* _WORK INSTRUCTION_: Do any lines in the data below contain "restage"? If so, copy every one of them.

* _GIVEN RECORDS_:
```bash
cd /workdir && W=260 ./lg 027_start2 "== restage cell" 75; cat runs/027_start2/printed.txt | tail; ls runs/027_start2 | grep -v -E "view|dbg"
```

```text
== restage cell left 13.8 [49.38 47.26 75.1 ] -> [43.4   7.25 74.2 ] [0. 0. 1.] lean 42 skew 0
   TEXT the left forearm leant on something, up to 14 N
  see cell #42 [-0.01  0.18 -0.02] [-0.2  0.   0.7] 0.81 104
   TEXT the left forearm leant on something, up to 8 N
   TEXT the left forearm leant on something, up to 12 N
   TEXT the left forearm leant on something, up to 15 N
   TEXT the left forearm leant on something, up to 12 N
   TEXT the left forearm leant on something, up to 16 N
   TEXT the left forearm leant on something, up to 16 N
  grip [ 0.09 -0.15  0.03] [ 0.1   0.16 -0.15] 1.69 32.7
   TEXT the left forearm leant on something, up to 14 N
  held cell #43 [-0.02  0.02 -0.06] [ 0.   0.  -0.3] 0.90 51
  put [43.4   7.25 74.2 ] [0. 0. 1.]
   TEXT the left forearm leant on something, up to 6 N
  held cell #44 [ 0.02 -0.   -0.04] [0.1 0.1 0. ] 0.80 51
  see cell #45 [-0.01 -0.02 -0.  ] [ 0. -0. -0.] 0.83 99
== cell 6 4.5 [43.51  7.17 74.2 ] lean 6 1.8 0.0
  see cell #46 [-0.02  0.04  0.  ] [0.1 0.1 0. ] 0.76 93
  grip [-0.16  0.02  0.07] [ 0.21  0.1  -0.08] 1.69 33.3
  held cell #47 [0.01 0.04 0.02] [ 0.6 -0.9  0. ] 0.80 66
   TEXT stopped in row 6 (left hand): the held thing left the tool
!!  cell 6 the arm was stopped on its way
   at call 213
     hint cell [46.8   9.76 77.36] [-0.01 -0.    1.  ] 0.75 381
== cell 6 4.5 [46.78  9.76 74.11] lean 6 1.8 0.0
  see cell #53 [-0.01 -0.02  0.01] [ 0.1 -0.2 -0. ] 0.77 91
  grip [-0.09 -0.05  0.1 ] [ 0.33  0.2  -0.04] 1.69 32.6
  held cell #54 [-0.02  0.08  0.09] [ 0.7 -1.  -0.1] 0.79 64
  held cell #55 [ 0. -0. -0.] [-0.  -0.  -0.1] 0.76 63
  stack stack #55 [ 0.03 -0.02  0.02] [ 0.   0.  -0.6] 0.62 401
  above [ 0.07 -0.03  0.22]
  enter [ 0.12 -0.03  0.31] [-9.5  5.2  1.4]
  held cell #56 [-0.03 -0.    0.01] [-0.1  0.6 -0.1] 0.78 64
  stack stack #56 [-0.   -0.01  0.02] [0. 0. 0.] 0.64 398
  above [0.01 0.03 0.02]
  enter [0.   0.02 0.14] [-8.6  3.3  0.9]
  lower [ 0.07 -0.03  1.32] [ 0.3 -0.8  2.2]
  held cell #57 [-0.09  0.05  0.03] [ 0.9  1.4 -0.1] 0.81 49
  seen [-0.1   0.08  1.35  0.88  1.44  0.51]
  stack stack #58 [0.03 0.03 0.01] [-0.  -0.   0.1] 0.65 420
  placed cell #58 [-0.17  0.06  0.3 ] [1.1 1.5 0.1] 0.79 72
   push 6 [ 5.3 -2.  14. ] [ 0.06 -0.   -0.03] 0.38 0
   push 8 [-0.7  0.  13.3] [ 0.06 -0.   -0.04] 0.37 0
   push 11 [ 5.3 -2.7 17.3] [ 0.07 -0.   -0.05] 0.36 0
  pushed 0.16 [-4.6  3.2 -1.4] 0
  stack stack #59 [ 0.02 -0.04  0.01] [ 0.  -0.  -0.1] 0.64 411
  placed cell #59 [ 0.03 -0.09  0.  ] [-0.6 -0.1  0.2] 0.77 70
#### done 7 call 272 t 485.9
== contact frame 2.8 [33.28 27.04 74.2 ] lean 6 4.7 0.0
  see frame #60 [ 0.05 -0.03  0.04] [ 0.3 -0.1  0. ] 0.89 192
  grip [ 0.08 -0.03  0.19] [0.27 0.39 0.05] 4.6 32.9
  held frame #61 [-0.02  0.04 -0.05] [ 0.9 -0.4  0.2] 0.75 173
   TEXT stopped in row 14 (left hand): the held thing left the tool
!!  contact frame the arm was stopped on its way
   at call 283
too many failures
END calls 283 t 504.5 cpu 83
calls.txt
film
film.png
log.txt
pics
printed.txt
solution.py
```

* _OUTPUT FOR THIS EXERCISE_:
cd /workdir && W=260 ./lg 027_start2 "== restage cell" 75; cat runs/027_start2/printed.txt | tail; ls runs/027_start2 | grep -v -E "view|dbg"
== restage cell left 13.8 [49.38 47.26 75.1 ] -> [43.4   7.25 74.2 ] [0. 0. 1.] lean 42 skew 0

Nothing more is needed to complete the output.